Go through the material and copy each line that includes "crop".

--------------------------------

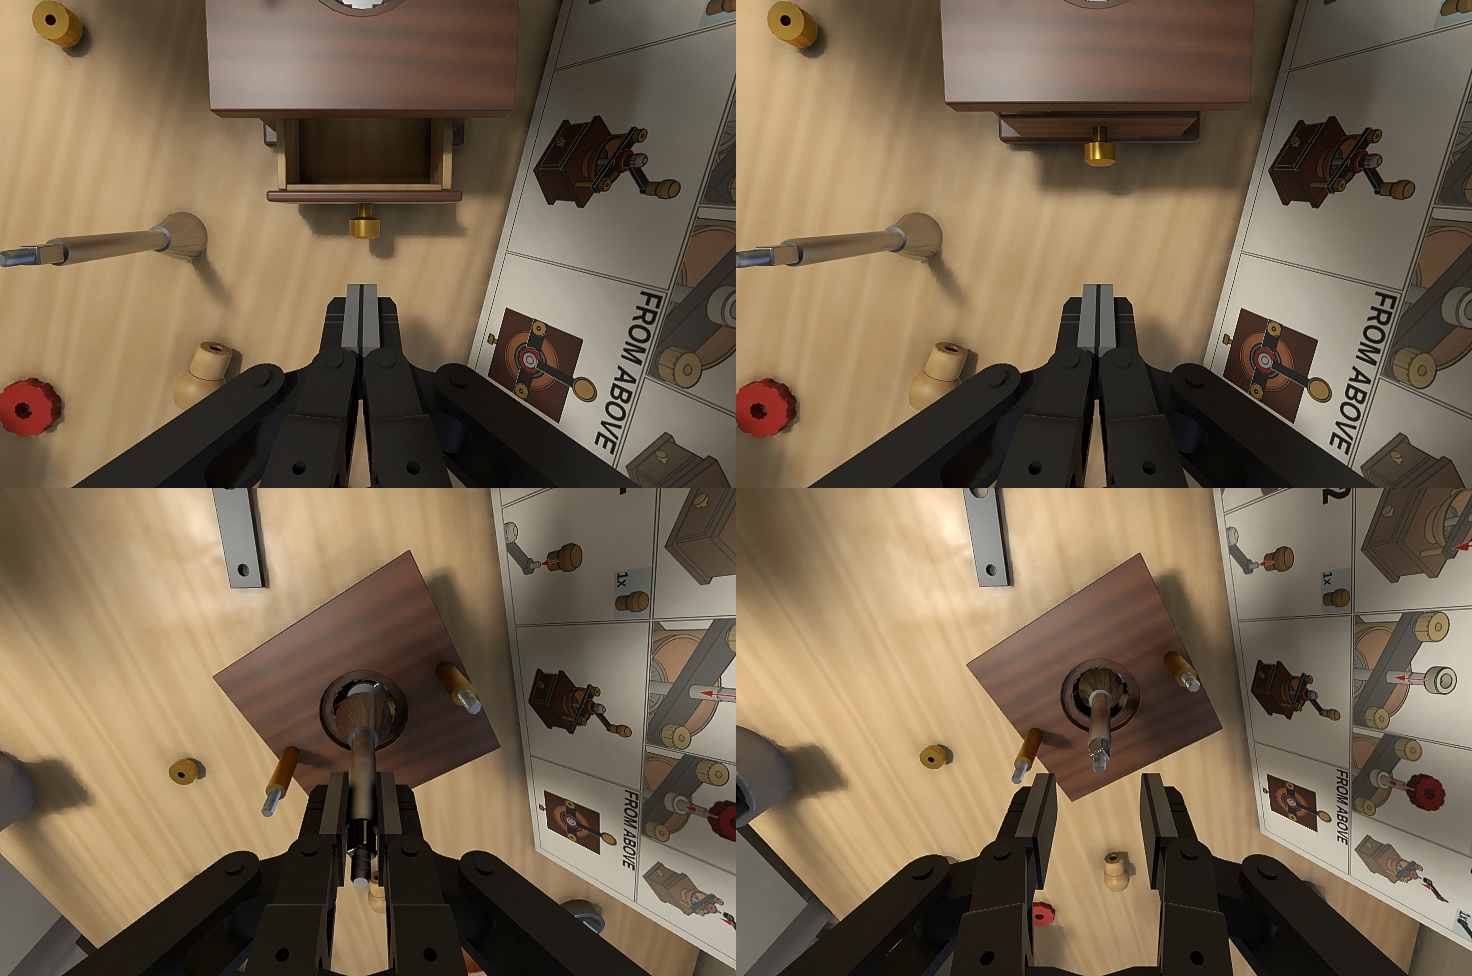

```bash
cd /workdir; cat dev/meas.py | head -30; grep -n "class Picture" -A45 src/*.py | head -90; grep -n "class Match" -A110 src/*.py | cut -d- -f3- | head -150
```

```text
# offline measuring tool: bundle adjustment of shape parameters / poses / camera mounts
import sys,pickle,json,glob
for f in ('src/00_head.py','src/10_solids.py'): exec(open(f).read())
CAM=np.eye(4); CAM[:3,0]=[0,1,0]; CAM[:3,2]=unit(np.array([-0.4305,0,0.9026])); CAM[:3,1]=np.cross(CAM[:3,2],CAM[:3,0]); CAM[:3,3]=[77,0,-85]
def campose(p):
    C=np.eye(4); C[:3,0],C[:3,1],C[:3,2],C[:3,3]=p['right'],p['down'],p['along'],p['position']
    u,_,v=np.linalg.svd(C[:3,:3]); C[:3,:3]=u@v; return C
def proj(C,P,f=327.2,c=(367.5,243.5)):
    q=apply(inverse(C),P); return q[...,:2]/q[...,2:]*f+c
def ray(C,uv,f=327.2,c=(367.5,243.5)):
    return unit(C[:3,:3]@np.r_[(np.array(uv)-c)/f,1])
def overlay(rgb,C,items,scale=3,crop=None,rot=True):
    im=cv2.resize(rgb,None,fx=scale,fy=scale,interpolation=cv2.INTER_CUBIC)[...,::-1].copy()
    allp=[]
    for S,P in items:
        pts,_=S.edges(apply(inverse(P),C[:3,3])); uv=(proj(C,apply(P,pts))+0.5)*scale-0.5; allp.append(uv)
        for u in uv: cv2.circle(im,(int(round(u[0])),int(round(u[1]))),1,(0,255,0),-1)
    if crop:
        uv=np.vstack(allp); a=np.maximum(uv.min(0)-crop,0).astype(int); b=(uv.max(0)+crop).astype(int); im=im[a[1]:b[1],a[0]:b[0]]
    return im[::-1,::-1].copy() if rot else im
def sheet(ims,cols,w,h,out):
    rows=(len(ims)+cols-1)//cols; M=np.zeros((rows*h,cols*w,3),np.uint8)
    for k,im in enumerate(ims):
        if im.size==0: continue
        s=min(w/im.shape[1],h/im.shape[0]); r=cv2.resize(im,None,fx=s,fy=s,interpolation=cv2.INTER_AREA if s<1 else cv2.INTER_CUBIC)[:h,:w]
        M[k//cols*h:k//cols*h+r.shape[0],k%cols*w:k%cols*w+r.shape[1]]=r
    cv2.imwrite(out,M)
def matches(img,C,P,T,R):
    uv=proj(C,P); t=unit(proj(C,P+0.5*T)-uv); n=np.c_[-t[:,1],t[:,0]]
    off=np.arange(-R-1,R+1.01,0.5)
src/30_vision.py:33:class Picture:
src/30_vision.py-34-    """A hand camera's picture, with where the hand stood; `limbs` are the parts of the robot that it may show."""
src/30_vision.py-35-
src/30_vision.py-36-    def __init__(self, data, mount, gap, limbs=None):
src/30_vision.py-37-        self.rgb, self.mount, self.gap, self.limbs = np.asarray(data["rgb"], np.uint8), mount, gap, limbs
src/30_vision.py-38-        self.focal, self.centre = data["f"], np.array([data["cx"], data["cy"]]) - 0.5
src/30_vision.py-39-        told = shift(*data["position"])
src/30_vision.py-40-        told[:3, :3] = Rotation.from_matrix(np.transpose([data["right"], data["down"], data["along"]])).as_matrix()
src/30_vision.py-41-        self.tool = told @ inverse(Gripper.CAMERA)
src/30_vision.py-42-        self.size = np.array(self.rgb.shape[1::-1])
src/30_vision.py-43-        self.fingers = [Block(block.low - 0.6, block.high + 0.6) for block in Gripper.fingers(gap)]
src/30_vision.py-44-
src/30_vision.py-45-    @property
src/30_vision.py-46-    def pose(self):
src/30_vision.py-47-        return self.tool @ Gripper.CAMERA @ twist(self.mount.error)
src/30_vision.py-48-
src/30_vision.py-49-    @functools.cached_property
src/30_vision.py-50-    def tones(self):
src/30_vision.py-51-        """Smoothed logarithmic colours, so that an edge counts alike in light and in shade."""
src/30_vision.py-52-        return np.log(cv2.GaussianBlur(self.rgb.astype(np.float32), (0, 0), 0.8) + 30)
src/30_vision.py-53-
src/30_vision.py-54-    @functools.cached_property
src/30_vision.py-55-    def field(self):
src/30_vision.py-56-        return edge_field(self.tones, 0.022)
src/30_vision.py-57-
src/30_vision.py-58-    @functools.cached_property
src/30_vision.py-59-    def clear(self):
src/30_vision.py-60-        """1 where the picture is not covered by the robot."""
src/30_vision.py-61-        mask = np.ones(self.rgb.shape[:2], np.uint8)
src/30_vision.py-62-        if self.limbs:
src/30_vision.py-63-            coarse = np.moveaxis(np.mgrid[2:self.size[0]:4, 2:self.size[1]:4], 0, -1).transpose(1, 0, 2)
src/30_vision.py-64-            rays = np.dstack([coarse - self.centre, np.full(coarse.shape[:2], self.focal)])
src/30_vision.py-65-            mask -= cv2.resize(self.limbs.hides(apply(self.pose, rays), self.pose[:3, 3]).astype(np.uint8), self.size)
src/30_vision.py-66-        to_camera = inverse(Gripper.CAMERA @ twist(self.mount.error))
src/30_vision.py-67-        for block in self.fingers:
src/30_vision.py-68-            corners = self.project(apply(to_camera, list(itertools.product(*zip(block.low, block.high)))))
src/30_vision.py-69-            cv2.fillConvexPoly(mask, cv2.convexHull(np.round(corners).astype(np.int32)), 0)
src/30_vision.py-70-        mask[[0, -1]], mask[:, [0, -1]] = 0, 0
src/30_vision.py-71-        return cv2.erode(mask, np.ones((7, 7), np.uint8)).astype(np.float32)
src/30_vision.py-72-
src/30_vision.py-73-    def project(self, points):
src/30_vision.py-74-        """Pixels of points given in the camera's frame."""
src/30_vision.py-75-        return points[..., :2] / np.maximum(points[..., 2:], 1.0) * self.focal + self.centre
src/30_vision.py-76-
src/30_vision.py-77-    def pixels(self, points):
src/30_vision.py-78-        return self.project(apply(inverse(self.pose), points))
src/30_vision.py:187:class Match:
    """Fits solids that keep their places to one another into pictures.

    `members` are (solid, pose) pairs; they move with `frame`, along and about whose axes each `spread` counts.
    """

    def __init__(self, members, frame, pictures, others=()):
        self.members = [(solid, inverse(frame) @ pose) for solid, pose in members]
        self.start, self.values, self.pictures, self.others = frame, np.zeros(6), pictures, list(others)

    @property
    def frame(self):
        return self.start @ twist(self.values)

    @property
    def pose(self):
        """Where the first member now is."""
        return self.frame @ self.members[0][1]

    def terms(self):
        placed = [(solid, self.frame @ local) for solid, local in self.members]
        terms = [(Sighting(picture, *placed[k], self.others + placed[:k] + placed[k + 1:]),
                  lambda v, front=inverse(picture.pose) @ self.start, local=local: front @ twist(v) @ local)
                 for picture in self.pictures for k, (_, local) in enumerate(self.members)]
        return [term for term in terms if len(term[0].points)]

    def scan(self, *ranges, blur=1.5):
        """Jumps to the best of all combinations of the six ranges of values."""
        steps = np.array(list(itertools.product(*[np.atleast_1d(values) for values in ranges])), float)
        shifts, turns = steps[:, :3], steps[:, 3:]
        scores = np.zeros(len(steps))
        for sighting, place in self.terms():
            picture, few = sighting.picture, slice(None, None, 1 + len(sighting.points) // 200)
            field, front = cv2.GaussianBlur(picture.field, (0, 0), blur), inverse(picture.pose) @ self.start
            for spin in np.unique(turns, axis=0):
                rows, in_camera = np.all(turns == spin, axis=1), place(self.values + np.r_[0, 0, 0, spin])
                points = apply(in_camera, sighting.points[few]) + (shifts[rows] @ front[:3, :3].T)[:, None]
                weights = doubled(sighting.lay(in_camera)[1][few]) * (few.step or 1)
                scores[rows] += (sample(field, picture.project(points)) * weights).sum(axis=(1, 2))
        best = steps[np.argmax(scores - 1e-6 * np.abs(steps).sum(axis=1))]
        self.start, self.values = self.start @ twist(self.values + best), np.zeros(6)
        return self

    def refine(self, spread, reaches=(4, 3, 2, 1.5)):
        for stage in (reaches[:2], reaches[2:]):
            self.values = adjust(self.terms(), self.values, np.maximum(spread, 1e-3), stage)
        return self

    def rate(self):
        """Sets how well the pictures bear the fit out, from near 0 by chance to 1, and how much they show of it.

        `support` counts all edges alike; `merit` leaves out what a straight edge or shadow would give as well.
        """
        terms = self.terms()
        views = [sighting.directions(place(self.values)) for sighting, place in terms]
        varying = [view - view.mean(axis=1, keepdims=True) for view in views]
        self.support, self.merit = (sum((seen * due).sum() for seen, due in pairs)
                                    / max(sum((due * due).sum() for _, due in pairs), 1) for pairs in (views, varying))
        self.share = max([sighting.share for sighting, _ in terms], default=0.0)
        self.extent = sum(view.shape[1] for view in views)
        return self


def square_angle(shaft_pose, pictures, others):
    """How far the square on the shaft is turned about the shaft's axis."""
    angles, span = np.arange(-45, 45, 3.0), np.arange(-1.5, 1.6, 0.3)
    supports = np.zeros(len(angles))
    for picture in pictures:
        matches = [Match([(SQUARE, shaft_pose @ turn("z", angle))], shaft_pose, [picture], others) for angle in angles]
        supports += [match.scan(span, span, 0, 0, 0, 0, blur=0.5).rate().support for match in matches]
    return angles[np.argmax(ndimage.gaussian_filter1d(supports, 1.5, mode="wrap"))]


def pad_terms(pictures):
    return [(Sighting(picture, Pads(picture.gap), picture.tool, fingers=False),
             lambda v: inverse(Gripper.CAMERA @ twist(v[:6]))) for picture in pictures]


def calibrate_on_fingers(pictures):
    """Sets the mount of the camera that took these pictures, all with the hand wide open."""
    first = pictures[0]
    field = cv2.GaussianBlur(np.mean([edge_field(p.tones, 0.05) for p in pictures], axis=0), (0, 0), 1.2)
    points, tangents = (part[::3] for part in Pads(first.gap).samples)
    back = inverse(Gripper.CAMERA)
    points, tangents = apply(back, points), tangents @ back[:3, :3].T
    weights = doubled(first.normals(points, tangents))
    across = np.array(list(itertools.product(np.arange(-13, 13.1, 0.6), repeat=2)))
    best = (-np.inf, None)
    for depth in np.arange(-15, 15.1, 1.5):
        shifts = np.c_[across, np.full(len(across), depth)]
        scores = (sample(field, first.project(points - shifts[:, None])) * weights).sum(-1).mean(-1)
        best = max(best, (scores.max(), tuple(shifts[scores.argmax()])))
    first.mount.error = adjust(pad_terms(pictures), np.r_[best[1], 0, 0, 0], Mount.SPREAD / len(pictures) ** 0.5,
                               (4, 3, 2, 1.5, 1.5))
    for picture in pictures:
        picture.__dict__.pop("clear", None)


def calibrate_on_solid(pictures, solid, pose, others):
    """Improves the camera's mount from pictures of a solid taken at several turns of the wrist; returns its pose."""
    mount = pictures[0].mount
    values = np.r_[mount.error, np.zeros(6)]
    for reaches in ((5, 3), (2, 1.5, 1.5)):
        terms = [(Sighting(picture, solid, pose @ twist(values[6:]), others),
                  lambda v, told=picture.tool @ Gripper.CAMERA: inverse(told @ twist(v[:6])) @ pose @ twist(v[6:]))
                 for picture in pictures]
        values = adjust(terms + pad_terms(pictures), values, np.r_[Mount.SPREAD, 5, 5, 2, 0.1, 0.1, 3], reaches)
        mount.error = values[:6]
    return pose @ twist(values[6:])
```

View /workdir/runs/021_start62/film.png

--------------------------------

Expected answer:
def overlay(rgb,C,items,scale=3,crop=None,rot=True):
    if crop:
        uv=np.vstack(allp); a=np.maximum(uv.min(0)-crop,0).astype(int); b=(uv.max(0)+crop).astype(int); im=im[a[1]:b[1],a[0]:b[0]]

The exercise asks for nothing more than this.